Mr. Deal and Mr. Bob Hull presented library facility options at Les Gove Park. One is to
build the library at another location that includes purchasing additional land, and another
option is to use the existing facility. Mr. Deal commented when the library, senior center
and community center bond issues were presented to voters, a number of citizens
expressed concern with regard to traffic flow and parking in this area. Staff took these
issues into consideration when looking at redevelopment providing library services in
Auburn. Construction of'a new library that includes land acquisition and development
over existing tennis courts is estimated at $3.75 million. This amount includes
furnishings and equipment within the Library and includes development cost of $600,000
for land acquisition. Purchasing frontages on Auburn Way South would allow a better
sense of entry to the park, provide additional parking, and preserves a line of mature
trees. Using 1989 preliminary design work, Mr.
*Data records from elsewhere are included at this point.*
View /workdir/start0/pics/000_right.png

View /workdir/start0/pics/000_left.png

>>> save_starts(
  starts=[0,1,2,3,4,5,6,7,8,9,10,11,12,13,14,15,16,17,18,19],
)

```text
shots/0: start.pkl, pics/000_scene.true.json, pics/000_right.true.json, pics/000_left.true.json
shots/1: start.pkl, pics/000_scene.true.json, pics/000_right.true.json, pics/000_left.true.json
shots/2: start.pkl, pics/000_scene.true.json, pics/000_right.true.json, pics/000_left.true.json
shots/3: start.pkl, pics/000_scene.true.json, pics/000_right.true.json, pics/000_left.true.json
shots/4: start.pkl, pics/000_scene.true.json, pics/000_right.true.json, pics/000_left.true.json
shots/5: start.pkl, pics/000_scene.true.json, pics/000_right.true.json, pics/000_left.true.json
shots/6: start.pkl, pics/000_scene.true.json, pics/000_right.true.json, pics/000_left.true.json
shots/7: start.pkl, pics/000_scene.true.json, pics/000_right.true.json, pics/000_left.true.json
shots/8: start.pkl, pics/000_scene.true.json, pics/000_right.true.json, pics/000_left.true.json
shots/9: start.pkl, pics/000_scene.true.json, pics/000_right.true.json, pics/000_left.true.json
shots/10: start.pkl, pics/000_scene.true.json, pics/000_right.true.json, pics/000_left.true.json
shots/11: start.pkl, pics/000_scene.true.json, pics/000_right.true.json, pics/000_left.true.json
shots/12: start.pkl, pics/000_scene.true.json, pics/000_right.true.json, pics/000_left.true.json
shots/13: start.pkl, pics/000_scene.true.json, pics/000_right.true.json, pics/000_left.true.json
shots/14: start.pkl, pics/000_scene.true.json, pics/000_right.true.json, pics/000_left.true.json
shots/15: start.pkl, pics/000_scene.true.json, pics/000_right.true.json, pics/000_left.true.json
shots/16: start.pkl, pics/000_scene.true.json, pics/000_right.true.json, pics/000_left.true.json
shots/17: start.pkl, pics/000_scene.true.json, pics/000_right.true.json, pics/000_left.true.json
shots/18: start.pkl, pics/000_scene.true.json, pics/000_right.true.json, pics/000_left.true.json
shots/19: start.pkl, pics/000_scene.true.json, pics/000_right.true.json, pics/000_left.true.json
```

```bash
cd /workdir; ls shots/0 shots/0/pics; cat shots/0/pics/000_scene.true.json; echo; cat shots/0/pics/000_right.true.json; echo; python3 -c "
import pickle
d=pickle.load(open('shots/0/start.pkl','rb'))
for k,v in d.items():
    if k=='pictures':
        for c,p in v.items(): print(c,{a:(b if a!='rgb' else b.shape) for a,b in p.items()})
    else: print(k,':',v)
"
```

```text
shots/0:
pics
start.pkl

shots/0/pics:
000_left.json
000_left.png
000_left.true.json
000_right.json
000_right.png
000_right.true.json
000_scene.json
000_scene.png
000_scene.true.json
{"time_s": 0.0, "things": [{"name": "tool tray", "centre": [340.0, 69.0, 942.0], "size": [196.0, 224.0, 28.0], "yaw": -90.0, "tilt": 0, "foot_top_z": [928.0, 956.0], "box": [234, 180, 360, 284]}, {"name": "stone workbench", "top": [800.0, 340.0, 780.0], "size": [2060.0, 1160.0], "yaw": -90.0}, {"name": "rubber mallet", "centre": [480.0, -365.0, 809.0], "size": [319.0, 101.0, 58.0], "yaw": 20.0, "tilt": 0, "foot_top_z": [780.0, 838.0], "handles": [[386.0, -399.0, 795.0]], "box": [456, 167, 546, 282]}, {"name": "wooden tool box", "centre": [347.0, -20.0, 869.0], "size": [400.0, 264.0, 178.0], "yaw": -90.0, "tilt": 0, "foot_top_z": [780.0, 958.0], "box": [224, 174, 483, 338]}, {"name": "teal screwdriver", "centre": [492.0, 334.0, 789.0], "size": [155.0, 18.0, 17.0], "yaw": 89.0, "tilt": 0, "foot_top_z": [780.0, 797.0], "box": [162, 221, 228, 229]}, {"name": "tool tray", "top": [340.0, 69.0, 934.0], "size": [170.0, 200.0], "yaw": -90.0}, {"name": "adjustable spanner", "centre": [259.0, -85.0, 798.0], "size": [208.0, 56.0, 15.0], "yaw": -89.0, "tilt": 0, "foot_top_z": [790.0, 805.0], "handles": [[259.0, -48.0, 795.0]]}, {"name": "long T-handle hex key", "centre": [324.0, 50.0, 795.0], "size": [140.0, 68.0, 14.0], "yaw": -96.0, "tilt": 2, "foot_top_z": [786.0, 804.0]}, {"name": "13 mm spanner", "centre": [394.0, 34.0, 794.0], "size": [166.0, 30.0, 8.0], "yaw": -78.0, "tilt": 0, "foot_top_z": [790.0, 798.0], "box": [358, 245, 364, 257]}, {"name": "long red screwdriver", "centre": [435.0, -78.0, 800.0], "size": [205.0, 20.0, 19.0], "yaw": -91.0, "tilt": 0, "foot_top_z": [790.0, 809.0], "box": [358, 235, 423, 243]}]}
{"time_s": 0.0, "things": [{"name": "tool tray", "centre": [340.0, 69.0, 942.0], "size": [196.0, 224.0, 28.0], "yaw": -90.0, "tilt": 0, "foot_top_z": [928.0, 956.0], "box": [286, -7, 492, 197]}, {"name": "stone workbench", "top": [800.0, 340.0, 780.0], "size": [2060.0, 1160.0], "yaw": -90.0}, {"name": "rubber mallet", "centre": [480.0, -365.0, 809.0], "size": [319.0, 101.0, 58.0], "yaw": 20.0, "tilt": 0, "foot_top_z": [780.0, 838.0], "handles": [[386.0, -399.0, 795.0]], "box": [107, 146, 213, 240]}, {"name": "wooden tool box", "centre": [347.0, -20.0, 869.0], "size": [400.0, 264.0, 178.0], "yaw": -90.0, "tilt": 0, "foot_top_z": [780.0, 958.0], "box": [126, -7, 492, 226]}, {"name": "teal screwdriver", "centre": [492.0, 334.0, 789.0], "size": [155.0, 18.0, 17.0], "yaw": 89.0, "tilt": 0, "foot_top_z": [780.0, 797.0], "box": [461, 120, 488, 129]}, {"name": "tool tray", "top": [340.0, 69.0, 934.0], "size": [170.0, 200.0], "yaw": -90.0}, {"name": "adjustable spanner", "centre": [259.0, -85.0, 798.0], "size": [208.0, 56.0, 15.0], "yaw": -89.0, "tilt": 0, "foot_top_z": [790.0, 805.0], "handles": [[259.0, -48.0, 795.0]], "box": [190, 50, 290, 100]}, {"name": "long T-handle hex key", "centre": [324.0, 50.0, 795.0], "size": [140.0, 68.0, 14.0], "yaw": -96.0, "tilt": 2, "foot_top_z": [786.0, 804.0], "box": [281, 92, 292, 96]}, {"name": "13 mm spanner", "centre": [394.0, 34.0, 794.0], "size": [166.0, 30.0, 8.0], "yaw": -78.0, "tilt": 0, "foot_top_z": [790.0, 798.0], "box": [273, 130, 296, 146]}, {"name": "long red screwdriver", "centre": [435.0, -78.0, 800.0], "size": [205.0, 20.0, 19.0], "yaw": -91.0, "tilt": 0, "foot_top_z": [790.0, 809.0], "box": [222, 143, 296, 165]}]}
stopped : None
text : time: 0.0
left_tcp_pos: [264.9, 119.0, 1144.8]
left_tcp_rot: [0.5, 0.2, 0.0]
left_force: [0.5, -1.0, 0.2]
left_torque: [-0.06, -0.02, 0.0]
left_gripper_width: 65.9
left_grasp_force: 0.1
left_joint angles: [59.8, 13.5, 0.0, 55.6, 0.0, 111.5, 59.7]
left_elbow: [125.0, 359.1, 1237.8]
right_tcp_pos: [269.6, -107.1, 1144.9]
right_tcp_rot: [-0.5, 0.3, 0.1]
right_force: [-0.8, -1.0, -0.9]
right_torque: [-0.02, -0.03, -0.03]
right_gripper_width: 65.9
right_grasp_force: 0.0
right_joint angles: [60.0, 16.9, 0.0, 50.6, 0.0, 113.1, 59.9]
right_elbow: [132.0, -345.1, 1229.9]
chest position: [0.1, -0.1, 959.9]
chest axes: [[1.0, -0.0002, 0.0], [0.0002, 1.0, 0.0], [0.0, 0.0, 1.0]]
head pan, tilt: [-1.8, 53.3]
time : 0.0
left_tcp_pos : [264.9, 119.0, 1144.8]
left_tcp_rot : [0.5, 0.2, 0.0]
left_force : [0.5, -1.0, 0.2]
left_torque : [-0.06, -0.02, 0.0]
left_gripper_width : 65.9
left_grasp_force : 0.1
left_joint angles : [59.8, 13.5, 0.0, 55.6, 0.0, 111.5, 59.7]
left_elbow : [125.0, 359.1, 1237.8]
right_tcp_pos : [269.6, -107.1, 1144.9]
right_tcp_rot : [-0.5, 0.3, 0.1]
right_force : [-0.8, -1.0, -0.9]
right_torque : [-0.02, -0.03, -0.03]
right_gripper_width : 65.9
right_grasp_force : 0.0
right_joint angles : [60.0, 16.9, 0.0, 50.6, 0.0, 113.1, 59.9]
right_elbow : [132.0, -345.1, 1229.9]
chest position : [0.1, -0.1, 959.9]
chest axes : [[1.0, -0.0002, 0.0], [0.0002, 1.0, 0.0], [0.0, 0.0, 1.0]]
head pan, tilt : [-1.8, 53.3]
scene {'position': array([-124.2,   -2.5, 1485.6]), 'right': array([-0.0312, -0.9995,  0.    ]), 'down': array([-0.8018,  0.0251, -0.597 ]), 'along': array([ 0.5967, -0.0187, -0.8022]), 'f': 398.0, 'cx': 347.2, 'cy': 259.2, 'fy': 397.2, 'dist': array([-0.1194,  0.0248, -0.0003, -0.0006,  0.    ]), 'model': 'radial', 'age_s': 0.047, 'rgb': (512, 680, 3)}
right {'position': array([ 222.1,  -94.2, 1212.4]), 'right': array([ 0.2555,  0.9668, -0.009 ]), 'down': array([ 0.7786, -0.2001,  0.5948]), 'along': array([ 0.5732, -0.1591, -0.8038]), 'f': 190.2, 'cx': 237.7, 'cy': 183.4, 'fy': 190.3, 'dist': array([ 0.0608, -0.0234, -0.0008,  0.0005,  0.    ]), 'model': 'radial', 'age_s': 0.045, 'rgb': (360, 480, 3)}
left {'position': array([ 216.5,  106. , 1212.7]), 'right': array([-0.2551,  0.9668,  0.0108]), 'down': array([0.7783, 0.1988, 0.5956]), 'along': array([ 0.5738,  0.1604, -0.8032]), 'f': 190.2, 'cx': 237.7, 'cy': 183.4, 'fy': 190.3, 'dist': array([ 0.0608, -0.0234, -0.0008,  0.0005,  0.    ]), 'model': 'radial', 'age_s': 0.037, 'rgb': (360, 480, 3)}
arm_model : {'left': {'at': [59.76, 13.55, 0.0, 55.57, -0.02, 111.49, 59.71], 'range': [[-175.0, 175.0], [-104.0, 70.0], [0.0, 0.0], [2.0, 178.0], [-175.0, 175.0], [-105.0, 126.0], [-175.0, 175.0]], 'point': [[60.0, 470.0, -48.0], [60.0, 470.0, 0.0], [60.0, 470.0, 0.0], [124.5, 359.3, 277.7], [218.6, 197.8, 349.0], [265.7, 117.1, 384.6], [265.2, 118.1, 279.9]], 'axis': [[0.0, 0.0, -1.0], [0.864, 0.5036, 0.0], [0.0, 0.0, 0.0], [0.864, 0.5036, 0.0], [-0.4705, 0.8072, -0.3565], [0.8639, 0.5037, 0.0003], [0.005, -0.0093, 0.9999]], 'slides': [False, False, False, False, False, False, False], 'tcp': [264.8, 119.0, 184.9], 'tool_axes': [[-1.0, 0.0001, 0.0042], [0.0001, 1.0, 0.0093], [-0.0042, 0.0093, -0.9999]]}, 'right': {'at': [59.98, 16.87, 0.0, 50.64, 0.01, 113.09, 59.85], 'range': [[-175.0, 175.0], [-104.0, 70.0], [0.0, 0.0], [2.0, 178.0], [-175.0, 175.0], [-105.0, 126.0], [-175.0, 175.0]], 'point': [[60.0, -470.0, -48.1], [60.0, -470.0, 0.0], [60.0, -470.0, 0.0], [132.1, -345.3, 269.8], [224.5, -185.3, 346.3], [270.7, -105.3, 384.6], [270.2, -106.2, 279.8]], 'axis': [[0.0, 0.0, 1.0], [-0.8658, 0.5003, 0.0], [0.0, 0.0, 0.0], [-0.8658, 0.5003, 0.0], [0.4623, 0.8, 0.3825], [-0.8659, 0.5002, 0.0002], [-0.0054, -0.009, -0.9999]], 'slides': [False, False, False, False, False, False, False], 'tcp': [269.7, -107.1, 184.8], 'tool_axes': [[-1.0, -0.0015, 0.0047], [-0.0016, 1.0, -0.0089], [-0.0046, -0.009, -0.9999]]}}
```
Hull discussed a three to four thousand
square foot extension to the existing facility. Additional parking would be developed by
reconfiguring the existing parking areas. Constructing an addition to the existing facility
to the north and east presents a better view of Les Gove Park. If a new facility is built in
another location, the City may consider remodeling the existing facility. It is estimated at
$1 million for improvement to the exterior shell and core to bring the library facility up to
energy and seismic code. If an alternative location is chosen, there are costs
associated with maintaining the existing facility in the amount of $32,400, and insurance
in the amount of $2,000. Unknown costs at this time are salaries, design and
construction for an alternative use.
Diane Supler presented options for financing a library facility. Options include a voted
GO Bond Issue, issuance of councilmanic bonds, and issuance of bonds by the King
County Library System. Ms. Supler estimated debt service cost in increments of $1
million and assumed an interest rate of 6% on a 15 year repayment schedule. One time
costs are estimated at 3% of bonds issued. For example, with the issuance of a $4
million dollar bond issue additional costs are estimated at $120,000.
Comparing a Regional Library and a Resource Library, Ms. Supler reported it would cost
$2.3 million to operate a Regional Library and $1.3 million to operate a Resource library
on an annual basis. If Auburn annexed, the King County Library System would be
responsible for collection of $900,000 a year from library revenue sources to fully fund
and operate a regional library in Auburn.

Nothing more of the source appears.